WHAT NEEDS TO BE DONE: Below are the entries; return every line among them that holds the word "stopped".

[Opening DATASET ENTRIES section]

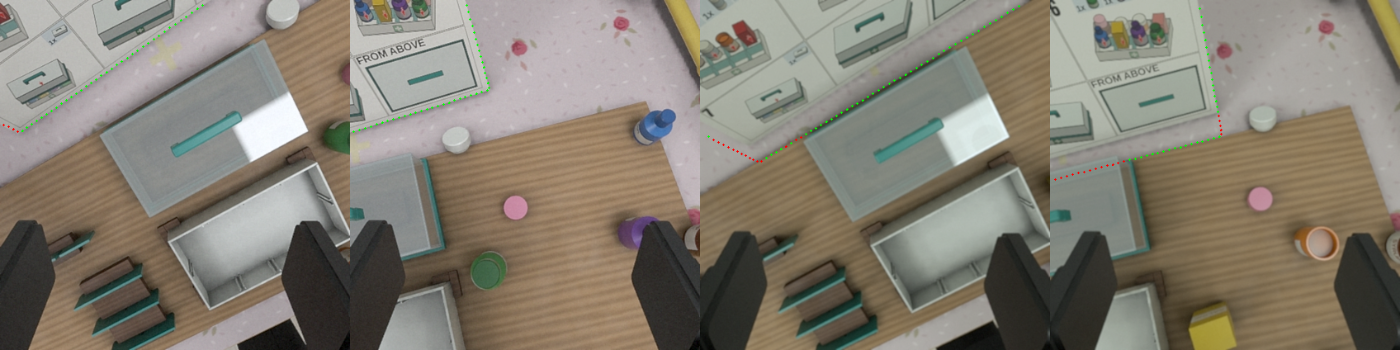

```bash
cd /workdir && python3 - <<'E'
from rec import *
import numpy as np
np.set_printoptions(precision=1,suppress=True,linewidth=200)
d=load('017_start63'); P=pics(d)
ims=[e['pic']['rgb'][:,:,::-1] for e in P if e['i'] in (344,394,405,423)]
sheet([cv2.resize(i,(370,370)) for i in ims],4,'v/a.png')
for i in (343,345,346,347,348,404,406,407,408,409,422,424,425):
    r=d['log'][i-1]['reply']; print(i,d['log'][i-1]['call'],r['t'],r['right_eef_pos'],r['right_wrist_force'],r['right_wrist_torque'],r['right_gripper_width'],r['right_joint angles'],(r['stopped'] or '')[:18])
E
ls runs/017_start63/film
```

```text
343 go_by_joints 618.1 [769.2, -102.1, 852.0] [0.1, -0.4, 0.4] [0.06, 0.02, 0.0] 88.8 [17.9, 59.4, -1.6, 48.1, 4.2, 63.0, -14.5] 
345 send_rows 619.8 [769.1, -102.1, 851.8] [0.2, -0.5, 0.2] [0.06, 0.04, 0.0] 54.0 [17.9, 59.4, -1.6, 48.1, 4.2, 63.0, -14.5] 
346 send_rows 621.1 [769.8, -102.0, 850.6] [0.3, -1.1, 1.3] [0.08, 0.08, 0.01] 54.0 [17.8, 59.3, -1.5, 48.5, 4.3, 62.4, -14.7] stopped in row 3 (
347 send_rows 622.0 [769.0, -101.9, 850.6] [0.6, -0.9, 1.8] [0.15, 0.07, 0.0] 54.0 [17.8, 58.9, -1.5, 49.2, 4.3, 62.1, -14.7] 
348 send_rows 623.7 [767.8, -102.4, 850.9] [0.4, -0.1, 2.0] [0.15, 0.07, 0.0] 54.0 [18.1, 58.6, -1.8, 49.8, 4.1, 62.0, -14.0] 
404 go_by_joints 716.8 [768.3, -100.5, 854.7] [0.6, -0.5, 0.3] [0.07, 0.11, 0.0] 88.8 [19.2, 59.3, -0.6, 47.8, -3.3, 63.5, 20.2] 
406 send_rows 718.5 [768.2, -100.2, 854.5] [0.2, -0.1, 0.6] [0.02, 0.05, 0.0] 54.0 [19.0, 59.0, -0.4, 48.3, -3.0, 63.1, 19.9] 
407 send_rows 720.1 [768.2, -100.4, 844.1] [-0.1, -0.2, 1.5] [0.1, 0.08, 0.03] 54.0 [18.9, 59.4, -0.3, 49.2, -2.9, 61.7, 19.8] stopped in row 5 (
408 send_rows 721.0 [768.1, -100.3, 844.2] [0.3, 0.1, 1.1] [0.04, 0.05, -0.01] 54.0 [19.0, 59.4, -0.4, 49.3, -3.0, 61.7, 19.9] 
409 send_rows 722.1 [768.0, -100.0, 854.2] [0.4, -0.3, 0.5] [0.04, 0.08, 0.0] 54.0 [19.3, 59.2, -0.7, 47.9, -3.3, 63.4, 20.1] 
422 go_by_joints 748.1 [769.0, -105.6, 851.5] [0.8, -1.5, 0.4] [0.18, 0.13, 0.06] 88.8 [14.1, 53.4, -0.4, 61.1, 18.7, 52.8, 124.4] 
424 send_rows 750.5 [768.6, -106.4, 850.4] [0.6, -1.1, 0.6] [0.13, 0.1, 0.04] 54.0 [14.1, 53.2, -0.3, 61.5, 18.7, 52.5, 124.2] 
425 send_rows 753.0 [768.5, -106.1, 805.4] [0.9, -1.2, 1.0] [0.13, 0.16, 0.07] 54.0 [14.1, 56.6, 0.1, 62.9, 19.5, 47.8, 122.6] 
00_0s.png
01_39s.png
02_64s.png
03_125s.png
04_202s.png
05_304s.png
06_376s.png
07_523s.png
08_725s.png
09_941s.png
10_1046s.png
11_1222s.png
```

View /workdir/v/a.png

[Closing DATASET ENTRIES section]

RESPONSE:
    r=d['log'][i-1]['reply']; print(i,d['log'][i-1]['call'],r['t'],r['right_eef_pos'],r['right_wrist_force'],r['right_wrist_torque'],r['right_gripper_width'],r['right_joint angles'],(r['stopped'] or '')[:18])
346 send_rows 621.1 [769.8, -102.0, 850.6] [0.3, -1.1, 1.3] [0.08, 0.08, 0.01] 54.0 [17.8, 59.3, -1.5, 48.5, 4.3, 62.4, -14.7] stopped in row 3 (
407 send_rows 720.1 [768.2, -100.4, 844.1] [-0.1, -0.2, 1.5] [0.1, 0.08, 0.03] 54.0 [18.9, 59.4, -0.3, 49.2, -2.9, 61.7, 19.8] stopped in row 5 (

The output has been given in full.